De même, poursuit-elle, en saison sèche, la probabilité de construire des digues, d’alterner les cultures et d’utiliser des semences certifiées diminue en présence d’humidité, alors qu’elle augmente en présence de pluie.
« Les agriculteurs étant rationnels, ils prennent en compte la perception des chocs climatiques dans leurs décisions agricoles », signalant que les agriculteurs instruits ont la capacité d’effectuer des analyses ex post et ex ante liées à la perception des chocs agricoles afin d’adopter des stratégies de résilience spécifiques aux chocs attendus.
« La zone agro-sylvo-pastorale, le bassin arachidier, l’est du Sénégal et la Casamance sont positivement favorables à la construction de digues et à la rotation des cultures, tandis que la zone agro-sylvo-pastorale et le bassin arachidier sont négativement liés à l’utilisation de semences certifiées »,note-t-elle.
L’utilisation de semences certifiées
Selon Dr Marie Ndeye Gnilane Diouf, l’adoption de stratégies de résilience pour minimiser l’impact des chocs agricoles n’a pas le même effet sur les non-adoptants, s’ils choisissent d’adopter des stratégies de résilience.
Ainsi, souligne-t-elle, l’ensablement des champs contribue significativement à l’augmentation de la productivité agricole de ceux qui ont construit des digues, alterné les cultures et adopté des semences certifiées de 11%, 21% et 37% respectivement.
Les résultats montrent que ceux qui avaient pratiqué la rotation des cultures auraient produit 169 kg/ha de moins s’ils n’avaient pas effectué la rotation des cultures.
De même, la productivité agricole des agriculteurs ayant adopté des semences certifiées est de 421 kg/ha contre 244 kg/ha pour les agriculteurs n’ayant pas adopté des semences certifiées. Les agriculteurs qui ont adopté les semences certifiées auraient produit 227 kg/ha de moins s’ils n’avaient pas adopté les semences certifiées.
Le constat qu’elle en tire est que la construction de digues, la rotation des cultures et l’utilisation de semences certifiées sont les stratégies de résilience les plus pertinentes pour les exploitations agricoles en milieu rural face aux chocs agricoles et climatiques.
« Cela montre que les exploitations familiales des zones rurales du Sénégal en présence d’aléas agricoles (maladies des plantes, variation des prix des intrants, etc.) et climatiques (inondations, sécheresse, variation des précipitations, etc.) adoptent la stratégie de construction de digues, la rotation des cultures et l’utilisation de semences certifiées pour s’adapter, résister et prévenir les aléas futurs afin d’améliorer ou de maintenir leur rendement agricole », selon Dr Marie Ndeye Gnilane Diouf.

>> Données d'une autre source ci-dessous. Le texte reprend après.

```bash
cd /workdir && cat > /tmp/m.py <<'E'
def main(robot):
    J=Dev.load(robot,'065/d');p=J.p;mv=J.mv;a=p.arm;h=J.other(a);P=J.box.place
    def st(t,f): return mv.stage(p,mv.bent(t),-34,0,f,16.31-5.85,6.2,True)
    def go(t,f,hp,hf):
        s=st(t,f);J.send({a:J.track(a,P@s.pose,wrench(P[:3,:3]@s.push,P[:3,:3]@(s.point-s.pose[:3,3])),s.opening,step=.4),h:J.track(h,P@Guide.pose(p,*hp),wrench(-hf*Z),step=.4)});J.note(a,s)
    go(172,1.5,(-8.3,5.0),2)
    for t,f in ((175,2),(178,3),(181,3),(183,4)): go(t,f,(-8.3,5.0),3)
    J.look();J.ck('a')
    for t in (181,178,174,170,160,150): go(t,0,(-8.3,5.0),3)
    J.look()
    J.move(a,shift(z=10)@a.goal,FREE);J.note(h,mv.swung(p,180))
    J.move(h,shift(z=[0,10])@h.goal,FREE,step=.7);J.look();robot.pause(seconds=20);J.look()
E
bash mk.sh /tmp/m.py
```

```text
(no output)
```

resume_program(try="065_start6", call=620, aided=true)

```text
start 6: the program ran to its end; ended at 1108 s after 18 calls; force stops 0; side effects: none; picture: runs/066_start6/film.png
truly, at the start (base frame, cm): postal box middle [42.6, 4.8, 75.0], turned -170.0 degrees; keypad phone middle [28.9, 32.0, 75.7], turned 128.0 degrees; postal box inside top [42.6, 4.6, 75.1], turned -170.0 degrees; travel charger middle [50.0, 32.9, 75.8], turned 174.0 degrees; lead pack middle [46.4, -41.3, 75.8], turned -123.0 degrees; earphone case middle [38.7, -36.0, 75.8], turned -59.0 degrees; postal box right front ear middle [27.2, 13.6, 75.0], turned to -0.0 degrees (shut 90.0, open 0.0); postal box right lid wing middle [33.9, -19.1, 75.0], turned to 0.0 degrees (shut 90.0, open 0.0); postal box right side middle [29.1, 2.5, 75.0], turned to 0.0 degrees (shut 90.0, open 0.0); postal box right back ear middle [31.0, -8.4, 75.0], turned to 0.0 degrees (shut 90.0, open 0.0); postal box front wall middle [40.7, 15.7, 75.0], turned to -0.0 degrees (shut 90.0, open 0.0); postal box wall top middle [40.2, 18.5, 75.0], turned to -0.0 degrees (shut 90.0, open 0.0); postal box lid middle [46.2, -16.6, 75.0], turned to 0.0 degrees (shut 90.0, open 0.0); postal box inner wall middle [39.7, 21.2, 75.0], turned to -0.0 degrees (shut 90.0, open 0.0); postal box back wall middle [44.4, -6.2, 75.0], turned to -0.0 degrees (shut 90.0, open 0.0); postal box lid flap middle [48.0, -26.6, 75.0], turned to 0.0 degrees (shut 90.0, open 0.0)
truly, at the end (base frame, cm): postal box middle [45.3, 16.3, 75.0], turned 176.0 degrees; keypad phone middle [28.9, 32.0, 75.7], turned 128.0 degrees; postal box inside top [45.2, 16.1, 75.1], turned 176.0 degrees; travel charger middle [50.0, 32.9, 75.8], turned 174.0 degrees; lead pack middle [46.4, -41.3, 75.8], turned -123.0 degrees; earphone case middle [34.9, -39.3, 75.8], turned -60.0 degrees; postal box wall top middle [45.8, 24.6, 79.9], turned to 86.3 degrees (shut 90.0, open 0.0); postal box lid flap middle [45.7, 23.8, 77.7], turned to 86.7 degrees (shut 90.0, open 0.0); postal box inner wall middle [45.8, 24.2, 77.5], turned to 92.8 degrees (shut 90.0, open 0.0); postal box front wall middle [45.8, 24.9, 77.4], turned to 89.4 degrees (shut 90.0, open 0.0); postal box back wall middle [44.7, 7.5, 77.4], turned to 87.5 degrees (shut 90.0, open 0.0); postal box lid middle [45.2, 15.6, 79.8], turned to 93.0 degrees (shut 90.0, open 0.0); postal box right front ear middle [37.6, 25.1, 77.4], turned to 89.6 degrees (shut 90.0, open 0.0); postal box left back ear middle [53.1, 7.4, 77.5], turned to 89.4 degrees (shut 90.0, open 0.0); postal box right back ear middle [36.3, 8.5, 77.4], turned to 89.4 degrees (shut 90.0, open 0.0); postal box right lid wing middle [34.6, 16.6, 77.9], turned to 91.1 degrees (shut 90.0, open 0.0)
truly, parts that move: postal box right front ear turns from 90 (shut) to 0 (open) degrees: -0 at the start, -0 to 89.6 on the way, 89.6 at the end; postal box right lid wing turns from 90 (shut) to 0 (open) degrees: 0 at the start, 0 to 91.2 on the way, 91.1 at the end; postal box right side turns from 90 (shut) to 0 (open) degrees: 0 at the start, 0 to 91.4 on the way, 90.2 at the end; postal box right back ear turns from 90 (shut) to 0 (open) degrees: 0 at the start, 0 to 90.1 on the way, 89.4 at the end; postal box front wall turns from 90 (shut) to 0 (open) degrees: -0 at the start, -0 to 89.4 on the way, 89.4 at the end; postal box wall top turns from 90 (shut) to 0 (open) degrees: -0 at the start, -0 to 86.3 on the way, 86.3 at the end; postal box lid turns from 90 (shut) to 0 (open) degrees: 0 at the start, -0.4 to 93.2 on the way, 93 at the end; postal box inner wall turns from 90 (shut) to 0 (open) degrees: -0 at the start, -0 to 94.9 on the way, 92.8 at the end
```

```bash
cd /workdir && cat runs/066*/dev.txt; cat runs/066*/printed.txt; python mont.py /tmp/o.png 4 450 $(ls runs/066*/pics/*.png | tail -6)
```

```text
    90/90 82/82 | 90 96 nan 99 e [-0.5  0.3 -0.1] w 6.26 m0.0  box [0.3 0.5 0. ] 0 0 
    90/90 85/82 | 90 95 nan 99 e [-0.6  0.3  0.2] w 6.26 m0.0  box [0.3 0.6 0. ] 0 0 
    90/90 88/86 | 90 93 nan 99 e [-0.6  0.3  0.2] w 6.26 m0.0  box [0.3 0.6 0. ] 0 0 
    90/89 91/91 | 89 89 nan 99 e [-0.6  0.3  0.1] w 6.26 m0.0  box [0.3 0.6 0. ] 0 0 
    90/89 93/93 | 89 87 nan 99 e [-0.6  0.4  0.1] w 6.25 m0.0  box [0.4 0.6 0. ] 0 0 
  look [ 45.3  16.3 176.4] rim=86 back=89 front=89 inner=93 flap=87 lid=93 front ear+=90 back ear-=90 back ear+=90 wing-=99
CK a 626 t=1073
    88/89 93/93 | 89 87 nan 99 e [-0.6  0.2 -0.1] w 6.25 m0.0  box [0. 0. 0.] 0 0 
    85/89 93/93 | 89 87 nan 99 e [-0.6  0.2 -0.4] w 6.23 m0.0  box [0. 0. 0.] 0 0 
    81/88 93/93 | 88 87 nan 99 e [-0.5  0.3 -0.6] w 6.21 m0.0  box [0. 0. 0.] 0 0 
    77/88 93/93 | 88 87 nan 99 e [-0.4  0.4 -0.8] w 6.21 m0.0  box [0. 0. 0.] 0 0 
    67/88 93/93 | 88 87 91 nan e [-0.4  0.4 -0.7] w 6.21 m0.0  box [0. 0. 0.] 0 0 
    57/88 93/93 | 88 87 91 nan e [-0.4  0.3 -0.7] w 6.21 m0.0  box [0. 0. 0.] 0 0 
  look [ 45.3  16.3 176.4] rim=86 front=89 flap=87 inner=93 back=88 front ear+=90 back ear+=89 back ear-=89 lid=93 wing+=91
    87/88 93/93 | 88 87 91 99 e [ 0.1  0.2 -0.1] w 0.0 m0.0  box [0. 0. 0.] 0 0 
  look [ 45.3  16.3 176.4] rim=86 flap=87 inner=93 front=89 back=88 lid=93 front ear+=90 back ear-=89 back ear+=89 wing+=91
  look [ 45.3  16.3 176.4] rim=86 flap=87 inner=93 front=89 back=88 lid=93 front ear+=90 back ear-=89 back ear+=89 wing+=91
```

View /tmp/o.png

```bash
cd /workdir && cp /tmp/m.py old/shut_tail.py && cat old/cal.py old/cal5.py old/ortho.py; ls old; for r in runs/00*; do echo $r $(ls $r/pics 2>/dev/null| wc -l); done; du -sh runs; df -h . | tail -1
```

Elle soutient aussi que « l’adoption de stratégies de résilience des exploitations familiales est fortement liée aux variables climatiques (humidité, température, précipitations), au niveau d’éducation du propriétaire de l’exploitation, à la taille du ménage agricole et à la zone agroécologique ».
« Ces stratégies de résilience ont un impact significativement positif sur la productivité des exploitations familiales en milieu rural », ajoute-t-elle, relevant que « l’adoption de ces stratégies pourrait contribuer à réduire la vulnérabilité des ménages agricoles et à augmenter leur production ».
Egalement, cela pourrait contribuer à soutenir les initiatives de lutte contre la pauvreté, souligne-t-elle, appelant à une mise des systèmes de gestion des chocs, notamment un système d’information approprié pour accompagner les opérateurs.
Ouverte le 21 novembre sur le thème « Promouvoir une gouvernance foncière durable en Afrique pour accélérer la mise en œuvre de la Zlecaf », la conférence a réuni des délégués représentant les gouvernements, des chefs traditionnels, des chercheurs, des représentants des organisations de la société civile, des industries culturelles et créatives, du secteur privé, des partenaires au développement, etc.
La conférence était conforme au thème 2023 de l’UA, « Année de la Zlecaf : Accélération de la mise en œuvre de la Zone de libre-échange continentale africaine ».